Whitehead Institute for Biomedical Research
Cambridge, MA

Interrogating the Tumor Cell Surfaceome of Pancreatic Cancer Subtypes

Overview

Aim: Diagnosis

For the past four decades, pancreatic ductal adenocarcinoma (PDAC) has remained one of the deadliest human malignancies partly due to ineffective therapies. In order to improve the outcomes for pancreatic cancer patients, better, more effective treatments need to be established. Developing more effective therapeutic strategies will require a detailed understanding of the heterogeneity of PDAC in order to optimize existing therapies and discover novel therapeutic targets. Since we currently lack tractable therapeutic targets for this lethal disease, there is an urgent unmet need to identify new targets. Although the transcriptional subtyping has resolved PDAC heterogeneity into two major molecular subtypes, classical and basal-like, these classifications have not yet led to any effective therapies.

In this proposal, we aim to profile and leverage the cell surface proteome of the unique subtypes of PDAC to define novel therapeutic targets for PDAC. We will first perform comparative proteomic profiling of the cell surface proteome of patient-derived PDAC organoids with classical or basal-like transcriptomic signatures. Using these models and cell-surface proteomics, we will perform an unbiased and in-depth comparative analysis of the PDAC surfaceome. This analysis will uncover novel cell-surface proteins that can serve as distinct therapeutic targets and useful biomarkers of the classical and basal-like subtypes, thereby providing clinical significance to these subtypes. Using CRISPR/Cas9-based ablation, we will functionally determine cell-surface proteins that are differentially essential for the growth of classical and basal-like PDAC. Since membrane proteins are easily accessible and therefore amenable to antibody therapies, we will develop antibodies to block the tumor promoting functions of candidate targets.

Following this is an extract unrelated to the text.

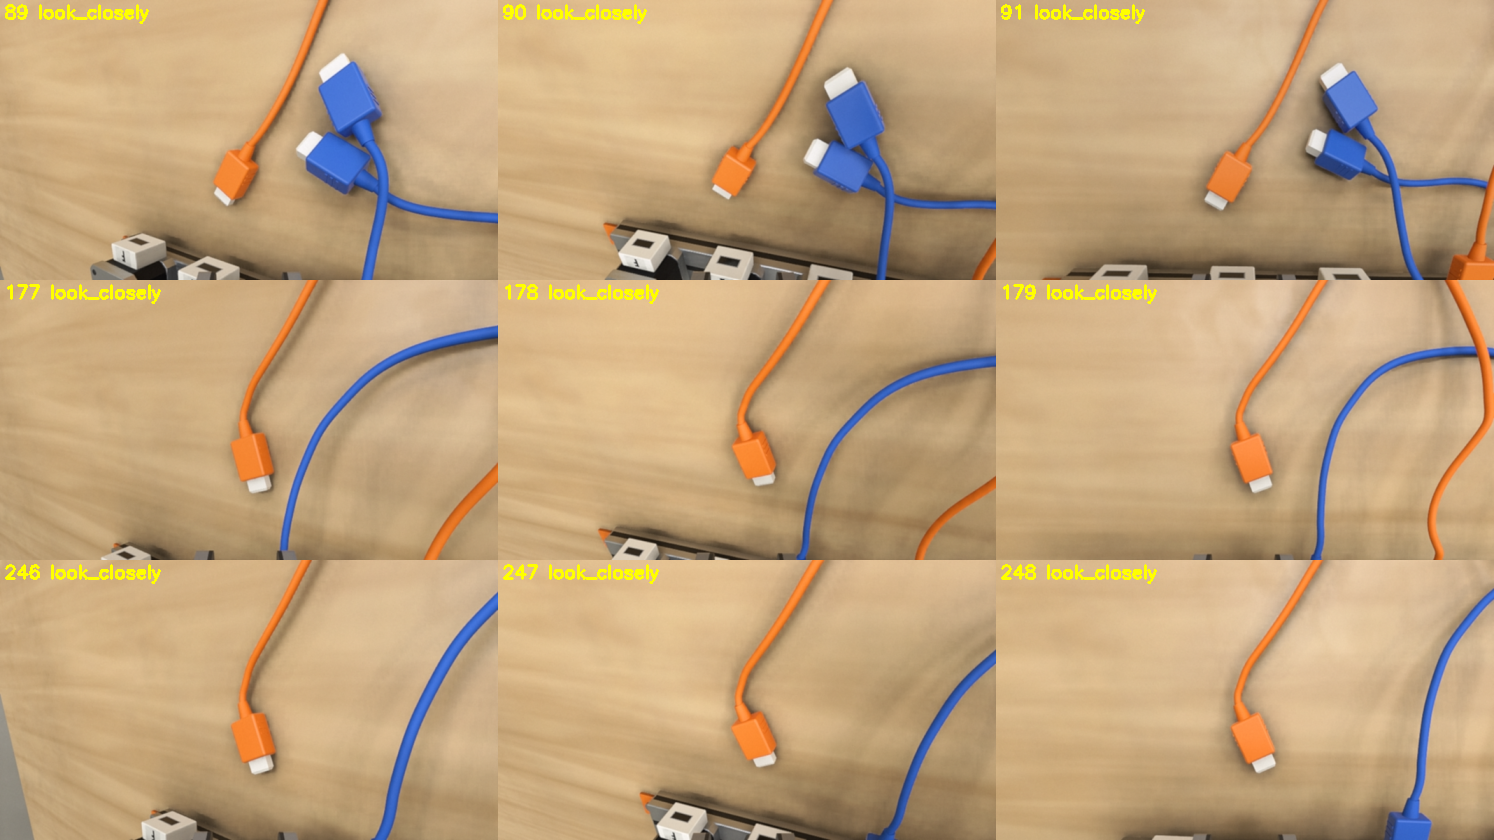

The successful completion of these aims will reveal, in great detail, how the different cellular states in PDAC reprogram the cell-surface proteome to promote aggressive disease. The proposed studies will provide crucial biological insights into the biology of PDAC subtypes, reveal novel cell-surface therapeutic targets, and uncover antibody-based strategies to potentially treat pancreatic cancer.